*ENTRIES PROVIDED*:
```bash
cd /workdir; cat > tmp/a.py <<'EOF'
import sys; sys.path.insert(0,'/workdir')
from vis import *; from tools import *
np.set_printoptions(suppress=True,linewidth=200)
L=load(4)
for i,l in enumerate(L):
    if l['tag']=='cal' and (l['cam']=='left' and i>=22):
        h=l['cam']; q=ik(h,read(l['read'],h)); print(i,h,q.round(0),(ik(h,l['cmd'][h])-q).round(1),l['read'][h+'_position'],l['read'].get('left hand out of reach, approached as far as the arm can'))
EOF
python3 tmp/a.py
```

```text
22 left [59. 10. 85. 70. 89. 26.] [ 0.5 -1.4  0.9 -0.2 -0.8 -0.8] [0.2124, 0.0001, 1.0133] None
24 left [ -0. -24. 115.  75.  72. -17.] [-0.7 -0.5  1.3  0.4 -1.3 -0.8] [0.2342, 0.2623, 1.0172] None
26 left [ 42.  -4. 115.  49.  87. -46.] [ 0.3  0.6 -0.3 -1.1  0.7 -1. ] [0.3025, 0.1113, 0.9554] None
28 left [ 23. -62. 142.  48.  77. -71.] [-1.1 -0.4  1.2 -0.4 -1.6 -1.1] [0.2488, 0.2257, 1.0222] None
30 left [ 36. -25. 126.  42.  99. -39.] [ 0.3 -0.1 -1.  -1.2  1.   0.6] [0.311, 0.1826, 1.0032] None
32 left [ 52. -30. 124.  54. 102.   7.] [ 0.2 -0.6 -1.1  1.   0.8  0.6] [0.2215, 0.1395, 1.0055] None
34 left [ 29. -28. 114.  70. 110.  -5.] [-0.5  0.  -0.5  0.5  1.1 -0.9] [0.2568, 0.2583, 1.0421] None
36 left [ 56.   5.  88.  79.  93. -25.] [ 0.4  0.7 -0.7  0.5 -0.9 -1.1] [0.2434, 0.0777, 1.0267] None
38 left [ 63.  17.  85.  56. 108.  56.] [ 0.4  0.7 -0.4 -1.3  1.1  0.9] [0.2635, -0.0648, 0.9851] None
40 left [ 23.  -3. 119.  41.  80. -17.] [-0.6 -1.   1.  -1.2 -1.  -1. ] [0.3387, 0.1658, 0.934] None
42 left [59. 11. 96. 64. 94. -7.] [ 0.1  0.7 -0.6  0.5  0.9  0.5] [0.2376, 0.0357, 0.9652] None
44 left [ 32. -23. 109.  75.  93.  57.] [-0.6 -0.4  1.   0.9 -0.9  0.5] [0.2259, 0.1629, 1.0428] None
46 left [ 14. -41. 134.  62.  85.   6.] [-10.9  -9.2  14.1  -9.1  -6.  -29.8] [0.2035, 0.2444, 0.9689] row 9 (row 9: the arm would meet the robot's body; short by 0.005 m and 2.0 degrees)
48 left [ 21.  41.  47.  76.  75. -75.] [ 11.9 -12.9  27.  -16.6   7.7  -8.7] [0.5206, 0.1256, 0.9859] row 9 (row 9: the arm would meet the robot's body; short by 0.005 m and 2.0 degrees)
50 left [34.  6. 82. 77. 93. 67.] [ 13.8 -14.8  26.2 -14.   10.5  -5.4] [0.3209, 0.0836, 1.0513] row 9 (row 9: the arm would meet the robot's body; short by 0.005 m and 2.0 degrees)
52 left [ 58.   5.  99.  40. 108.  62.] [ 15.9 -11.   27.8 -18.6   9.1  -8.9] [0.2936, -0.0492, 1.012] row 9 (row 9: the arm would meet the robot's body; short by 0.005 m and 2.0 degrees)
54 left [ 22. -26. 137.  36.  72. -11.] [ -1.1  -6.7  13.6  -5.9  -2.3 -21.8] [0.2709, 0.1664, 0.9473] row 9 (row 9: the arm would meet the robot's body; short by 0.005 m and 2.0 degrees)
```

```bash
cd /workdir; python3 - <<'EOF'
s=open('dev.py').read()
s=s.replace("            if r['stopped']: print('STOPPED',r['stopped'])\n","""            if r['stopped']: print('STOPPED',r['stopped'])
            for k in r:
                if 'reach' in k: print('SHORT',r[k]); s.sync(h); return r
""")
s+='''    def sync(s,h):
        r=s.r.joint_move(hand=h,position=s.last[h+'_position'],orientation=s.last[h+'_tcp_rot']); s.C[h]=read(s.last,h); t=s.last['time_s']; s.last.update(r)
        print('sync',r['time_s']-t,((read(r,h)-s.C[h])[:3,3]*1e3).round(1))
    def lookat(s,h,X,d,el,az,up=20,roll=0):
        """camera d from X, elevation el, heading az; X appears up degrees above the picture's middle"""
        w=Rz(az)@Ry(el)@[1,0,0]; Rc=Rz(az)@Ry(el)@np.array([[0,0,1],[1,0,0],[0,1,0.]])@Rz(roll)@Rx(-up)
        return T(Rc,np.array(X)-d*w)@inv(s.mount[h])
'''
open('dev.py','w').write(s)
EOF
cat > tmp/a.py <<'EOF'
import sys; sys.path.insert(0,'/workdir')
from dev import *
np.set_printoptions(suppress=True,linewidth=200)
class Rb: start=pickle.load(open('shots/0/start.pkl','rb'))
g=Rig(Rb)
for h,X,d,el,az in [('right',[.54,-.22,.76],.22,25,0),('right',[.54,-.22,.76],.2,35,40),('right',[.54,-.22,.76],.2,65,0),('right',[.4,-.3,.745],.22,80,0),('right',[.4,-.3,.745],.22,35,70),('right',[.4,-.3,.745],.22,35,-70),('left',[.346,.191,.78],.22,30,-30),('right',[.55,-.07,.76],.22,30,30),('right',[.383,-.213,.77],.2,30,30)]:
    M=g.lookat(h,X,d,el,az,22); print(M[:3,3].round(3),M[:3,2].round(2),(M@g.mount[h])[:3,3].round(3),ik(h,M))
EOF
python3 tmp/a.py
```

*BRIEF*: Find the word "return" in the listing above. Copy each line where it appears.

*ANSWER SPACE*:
                if 'reach' in k: print('SHORT',r[k]); s.sync(h); return r
        return T(Rc,np.array(X)-d*w)@inv(s.mount[h])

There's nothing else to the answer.